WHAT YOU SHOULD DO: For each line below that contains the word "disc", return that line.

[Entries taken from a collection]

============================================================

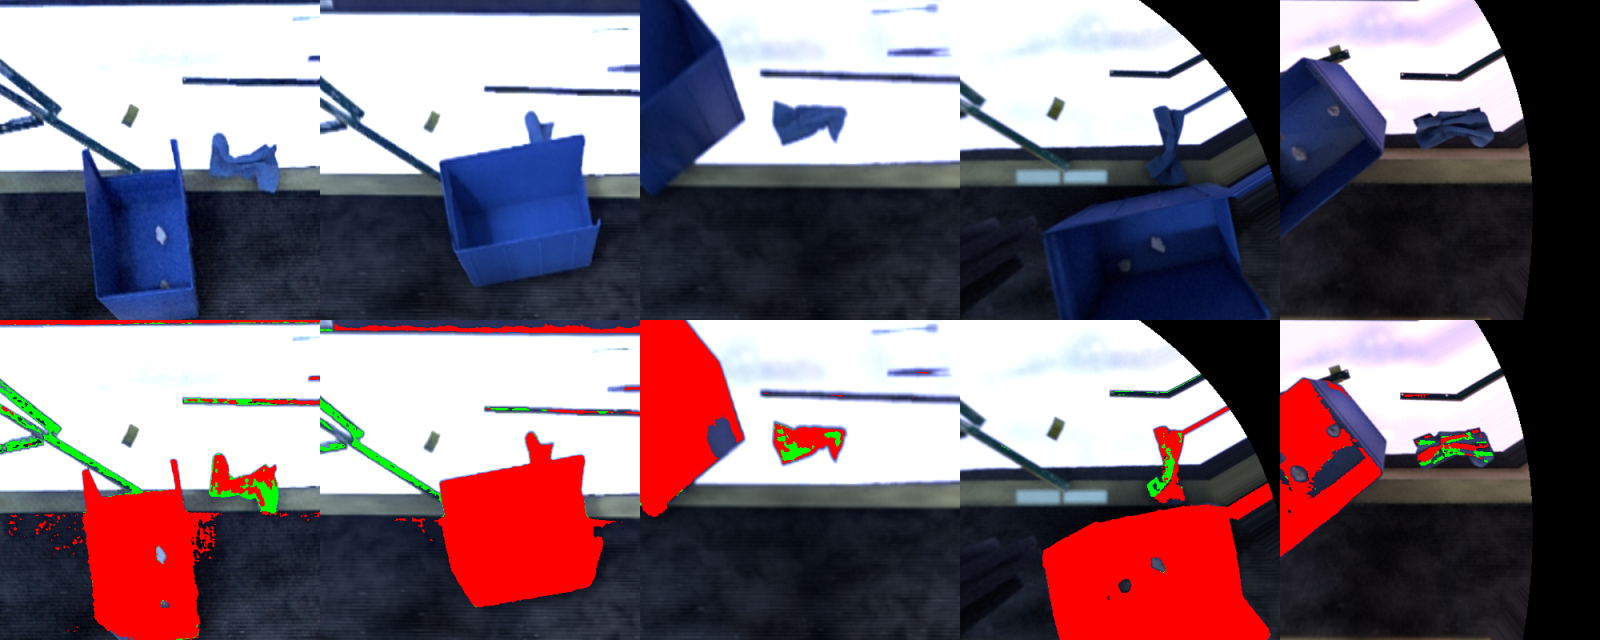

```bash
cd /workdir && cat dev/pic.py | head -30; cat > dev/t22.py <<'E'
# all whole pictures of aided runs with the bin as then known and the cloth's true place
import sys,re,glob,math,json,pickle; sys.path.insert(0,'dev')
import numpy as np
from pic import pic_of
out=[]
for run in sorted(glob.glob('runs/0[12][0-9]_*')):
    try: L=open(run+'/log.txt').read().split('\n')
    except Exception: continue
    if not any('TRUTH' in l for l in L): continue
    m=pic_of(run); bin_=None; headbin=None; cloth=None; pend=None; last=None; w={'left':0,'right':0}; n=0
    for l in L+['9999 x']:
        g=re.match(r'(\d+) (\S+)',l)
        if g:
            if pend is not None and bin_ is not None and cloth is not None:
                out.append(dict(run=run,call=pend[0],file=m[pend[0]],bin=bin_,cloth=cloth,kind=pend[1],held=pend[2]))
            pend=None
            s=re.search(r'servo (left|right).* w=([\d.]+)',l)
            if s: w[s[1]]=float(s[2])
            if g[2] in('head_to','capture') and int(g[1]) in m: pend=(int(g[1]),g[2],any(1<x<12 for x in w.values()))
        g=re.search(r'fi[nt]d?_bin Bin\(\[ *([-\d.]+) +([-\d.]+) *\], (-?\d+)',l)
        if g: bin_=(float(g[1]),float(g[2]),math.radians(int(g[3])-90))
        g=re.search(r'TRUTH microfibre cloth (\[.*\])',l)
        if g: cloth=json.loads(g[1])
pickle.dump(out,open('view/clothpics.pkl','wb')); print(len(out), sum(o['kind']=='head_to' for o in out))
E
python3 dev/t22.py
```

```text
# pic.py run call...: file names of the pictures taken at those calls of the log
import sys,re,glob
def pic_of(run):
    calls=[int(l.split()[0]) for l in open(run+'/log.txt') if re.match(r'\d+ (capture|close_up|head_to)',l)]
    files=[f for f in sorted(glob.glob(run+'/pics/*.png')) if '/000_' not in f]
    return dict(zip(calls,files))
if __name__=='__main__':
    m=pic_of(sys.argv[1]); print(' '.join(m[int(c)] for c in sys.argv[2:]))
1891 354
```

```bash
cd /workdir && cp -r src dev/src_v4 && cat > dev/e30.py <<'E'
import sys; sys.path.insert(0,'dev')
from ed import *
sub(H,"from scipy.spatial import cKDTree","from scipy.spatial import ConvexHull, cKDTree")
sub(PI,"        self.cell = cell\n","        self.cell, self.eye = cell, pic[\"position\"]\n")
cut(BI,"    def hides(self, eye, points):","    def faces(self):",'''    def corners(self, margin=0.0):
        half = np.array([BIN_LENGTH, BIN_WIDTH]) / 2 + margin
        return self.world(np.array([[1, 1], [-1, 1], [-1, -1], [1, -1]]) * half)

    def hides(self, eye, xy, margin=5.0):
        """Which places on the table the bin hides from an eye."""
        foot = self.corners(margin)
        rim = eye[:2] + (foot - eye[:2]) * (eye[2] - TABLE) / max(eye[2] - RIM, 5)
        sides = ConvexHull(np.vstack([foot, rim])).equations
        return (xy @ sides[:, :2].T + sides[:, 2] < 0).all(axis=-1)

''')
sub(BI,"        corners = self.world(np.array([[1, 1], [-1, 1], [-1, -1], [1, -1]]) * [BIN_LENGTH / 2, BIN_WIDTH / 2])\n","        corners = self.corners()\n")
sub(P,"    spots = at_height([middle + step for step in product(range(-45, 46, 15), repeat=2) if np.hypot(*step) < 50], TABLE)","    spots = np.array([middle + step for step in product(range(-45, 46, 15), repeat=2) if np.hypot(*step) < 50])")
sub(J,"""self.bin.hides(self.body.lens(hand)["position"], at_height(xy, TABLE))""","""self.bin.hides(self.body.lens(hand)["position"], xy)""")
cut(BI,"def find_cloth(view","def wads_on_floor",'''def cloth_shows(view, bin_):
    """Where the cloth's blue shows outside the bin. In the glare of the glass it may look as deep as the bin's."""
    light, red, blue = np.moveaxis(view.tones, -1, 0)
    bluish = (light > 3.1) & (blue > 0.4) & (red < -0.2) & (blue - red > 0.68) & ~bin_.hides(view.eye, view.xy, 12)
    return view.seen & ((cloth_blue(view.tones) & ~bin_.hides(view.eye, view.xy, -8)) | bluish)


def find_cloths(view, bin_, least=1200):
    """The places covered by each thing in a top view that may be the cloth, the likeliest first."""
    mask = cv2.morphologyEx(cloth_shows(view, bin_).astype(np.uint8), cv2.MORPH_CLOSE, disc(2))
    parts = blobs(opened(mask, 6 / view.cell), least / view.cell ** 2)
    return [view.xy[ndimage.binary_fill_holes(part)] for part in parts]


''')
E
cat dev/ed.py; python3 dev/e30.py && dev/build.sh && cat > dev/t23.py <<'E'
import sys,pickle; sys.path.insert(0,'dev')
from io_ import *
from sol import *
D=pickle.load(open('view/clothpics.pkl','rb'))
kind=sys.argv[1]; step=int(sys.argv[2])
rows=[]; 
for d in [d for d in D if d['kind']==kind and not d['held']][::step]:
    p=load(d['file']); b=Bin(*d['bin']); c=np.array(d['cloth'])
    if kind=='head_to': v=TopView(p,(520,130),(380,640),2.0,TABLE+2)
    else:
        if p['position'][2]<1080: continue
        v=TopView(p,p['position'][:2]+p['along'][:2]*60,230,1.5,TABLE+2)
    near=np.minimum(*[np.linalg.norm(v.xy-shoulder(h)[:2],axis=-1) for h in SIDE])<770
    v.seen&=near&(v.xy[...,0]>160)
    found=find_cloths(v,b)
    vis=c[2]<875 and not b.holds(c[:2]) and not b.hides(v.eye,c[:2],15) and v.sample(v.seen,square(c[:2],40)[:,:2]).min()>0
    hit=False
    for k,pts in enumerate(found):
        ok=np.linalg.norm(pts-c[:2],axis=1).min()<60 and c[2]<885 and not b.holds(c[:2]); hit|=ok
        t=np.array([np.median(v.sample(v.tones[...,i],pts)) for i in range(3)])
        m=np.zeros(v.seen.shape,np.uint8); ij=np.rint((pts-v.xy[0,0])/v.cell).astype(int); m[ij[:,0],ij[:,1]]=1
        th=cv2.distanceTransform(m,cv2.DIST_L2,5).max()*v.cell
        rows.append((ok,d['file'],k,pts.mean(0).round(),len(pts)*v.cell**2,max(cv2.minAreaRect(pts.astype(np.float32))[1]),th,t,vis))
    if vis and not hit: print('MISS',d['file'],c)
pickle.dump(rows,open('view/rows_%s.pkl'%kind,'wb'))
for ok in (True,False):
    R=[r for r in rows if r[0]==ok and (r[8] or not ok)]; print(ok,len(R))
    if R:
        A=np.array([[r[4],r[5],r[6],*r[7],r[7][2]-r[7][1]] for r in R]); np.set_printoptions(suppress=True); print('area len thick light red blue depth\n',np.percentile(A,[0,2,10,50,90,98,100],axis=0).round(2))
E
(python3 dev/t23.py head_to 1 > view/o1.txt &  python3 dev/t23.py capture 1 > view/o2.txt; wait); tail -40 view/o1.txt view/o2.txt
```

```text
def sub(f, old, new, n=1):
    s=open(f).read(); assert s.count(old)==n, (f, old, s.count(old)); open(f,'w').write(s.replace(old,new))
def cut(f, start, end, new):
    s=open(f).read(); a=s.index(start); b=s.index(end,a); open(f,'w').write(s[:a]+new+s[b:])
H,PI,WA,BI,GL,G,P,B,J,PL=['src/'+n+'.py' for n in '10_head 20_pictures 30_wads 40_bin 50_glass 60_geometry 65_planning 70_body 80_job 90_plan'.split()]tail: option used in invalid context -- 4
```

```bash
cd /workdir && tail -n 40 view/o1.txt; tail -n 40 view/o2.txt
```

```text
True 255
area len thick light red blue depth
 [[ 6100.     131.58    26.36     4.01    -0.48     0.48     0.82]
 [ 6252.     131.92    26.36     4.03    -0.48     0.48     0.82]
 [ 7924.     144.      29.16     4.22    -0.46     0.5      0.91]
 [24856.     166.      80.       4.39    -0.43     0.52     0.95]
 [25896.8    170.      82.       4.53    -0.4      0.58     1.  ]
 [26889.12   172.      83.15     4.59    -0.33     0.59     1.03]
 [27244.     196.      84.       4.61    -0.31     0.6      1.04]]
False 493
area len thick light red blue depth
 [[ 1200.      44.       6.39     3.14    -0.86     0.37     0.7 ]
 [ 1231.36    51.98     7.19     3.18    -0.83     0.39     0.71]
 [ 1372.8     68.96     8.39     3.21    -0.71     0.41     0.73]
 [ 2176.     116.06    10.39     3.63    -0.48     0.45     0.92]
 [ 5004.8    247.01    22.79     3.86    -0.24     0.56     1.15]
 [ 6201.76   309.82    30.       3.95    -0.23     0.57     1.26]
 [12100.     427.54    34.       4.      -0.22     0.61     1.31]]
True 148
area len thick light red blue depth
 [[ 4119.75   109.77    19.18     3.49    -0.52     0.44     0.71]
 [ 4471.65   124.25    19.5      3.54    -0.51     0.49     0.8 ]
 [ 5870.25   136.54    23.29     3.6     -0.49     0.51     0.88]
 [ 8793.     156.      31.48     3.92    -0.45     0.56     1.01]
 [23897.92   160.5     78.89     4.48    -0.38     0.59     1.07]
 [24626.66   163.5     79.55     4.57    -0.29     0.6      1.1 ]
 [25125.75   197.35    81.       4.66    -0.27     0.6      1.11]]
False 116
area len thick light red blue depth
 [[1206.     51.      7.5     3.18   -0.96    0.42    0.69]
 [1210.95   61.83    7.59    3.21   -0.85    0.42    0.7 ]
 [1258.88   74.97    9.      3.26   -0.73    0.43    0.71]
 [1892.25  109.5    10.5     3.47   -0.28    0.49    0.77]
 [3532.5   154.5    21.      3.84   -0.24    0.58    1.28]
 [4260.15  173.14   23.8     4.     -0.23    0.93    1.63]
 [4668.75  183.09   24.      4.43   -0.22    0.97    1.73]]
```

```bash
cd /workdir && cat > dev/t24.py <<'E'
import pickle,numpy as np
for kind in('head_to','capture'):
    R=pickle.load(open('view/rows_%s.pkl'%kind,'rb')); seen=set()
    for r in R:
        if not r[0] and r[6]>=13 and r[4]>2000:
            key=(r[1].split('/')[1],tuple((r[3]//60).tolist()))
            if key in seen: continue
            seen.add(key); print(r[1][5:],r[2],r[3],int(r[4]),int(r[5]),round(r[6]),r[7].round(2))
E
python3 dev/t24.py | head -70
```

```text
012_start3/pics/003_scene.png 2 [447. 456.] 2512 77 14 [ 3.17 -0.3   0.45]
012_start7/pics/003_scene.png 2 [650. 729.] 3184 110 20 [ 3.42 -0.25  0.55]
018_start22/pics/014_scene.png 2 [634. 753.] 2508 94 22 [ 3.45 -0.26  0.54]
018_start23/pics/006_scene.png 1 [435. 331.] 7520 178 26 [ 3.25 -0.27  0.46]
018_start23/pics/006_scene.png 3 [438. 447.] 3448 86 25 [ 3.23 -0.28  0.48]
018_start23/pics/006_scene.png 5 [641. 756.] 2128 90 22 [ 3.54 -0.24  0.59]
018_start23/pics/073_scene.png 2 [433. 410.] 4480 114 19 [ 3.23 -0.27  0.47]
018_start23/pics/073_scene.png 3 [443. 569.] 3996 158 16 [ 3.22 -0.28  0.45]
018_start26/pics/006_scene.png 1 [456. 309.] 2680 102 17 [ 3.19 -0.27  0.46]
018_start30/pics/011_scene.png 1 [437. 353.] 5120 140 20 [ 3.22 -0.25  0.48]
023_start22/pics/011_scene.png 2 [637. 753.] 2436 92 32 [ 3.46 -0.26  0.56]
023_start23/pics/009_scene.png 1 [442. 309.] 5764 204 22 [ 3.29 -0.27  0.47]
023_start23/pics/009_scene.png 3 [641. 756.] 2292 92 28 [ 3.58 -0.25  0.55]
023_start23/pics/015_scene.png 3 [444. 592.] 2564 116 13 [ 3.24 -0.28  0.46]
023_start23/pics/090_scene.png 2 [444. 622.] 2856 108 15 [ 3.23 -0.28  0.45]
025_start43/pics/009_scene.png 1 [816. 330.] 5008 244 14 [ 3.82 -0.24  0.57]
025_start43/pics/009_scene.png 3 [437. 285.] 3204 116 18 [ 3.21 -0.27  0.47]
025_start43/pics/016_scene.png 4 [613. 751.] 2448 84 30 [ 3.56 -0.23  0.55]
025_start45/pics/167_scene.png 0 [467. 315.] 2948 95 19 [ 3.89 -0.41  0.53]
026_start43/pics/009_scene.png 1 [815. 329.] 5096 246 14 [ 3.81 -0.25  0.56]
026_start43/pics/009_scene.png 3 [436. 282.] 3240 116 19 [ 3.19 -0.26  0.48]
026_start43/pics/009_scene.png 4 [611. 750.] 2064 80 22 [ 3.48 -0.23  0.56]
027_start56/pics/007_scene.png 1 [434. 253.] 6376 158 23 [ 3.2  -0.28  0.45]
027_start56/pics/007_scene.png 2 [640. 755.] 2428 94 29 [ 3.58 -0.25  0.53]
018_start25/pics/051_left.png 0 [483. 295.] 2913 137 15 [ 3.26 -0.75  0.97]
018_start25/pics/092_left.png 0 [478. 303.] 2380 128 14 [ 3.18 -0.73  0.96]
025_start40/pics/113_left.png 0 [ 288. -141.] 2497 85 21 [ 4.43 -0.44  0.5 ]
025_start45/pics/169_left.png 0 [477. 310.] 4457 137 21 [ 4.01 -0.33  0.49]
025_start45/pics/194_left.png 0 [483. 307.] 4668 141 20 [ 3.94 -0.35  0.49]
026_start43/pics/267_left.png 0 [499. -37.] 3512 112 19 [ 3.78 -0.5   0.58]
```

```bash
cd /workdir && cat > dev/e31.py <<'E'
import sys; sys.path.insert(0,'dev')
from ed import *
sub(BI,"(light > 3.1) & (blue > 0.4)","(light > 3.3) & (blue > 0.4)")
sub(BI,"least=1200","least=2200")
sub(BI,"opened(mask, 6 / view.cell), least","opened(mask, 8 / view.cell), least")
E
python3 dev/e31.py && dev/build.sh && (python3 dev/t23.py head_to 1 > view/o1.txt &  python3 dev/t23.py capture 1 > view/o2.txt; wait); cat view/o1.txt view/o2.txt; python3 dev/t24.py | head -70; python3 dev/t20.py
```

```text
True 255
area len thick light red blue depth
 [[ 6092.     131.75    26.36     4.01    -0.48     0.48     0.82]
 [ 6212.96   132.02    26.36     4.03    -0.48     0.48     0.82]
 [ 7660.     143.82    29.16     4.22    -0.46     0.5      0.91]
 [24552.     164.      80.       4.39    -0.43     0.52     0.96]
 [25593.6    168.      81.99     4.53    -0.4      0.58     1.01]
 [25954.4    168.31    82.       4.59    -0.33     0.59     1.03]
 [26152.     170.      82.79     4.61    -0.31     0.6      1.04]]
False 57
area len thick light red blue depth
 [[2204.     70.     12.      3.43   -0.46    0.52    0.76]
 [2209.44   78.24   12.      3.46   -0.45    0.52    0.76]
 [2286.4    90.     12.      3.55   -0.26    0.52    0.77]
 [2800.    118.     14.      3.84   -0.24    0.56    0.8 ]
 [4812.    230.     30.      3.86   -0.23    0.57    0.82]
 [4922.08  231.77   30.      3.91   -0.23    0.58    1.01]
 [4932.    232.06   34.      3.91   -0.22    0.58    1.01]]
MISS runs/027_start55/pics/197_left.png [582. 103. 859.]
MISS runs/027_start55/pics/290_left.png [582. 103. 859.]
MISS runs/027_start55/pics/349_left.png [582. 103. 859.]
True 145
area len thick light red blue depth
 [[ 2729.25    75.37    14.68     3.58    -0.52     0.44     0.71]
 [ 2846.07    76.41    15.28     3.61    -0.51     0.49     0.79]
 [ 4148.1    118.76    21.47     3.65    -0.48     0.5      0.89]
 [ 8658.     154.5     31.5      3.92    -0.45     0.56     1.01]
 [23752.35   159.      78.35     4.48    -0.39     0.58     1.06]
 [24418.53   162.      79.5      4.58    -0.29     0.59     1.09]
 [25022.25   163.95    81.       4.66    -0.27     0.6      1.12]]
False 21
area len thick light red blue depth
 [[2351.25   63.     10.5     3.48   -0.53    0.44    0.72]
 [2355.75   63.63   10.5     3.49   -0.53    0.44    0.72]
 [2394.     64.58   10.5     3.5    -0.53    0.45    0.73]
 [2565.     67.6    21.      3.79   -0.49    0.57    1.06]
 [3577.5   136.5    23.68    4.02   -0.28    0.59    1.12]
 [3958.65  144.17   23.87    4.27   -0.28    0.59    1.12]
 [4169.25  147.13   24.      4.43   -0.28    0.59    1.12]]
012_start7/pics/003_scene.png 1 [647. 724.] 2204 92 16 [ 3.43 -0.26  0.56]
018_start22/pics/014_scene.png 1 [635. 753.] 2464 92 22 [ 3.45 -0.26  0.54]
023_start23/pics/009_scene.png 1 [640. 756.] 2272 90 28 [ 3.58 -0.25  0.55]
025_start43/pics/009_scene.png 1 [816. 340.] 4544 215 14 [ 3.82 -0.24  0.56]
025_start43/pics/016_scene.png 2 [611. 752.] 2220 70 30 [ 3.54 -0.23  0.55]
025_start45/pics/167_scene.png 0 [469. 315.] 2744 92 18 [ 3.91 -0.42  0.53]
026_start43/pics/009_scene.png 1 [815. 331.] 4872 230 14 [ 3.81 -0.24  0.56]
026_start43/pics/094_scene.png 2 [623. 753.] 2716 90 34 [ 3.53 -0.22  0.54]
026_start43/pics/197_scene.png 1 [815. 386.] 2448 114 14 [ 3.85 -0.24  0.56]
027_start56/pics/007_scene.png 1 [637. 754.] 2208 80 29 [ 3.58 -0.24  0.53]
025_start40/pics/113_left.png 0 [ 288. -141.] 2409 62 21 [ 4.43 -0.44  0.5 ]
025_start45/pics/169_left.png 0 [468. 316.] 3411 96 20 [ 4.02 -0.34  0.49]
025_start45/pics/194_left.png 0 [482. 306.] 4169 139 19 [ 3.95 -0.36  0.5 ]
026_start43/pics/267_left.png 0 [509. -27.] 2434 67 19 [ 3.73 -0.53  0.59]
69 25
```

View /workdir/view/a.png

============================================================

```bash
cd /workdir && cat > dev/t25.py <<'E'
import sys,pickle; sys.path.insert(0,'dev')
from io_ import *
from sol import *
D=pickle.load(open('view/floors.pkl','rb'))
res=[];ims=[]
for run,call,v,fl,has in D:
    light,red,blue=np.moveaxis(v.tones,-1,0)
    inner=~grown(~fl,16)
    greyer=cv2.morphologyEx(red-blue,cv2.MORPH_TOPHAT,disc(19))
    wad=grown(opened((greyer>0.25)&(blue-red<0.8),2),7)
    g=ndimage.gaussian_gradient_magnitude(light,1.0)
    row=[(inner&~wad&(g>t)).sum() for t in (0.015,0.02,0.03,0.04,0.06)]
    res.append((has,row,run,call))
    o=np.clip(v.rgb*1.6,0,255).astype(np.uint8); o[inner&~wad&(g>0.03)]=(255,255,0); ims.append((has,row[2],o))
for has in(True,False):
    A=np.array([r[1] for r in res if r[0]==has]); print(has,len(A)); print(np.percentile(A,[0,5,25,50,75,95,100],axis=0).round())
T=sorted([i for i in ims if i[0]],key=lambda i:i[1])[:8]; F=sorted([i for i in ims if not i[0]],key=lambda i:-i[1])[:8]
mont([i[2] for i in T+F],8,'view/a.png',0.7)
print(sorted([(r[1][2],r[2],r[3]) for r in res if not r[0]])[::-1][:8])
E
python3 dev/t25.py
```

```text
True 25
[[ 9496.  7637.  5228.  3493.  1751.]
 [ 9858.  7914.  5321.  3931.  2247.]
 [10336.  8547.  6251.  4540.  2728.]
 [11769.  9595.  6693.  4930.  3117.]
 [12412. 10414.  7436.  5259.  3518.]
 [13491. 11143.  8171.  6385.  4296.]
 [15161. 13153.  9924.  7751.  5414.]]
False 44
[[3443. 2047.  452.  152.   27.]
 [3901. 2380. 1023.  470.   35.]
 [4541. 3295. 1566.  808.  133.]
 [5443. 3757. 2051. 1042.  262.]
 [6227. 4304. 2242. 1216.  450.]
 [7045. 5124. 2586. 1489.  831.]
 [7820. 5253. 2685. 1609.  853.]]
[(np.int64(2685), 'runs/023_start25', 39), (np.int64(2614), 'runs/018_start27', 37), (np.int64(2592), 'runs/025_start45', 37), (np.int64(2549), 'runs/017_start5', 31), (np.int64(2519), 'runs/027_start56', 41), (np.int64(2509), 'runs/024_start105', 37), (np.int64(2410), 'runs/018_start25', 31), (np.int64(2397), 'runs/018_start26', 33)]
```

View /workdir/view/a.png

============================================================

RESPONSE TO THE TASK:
    mask = cv2.morphologyEx(cloth_shows(view, bin_).astype(np.uint8), cv2.MORPH_CLOSE, disc(2))
    greyer=cv2.morphologyEx(red-blue,cv2.MORPH_TOPHAT,disc(19))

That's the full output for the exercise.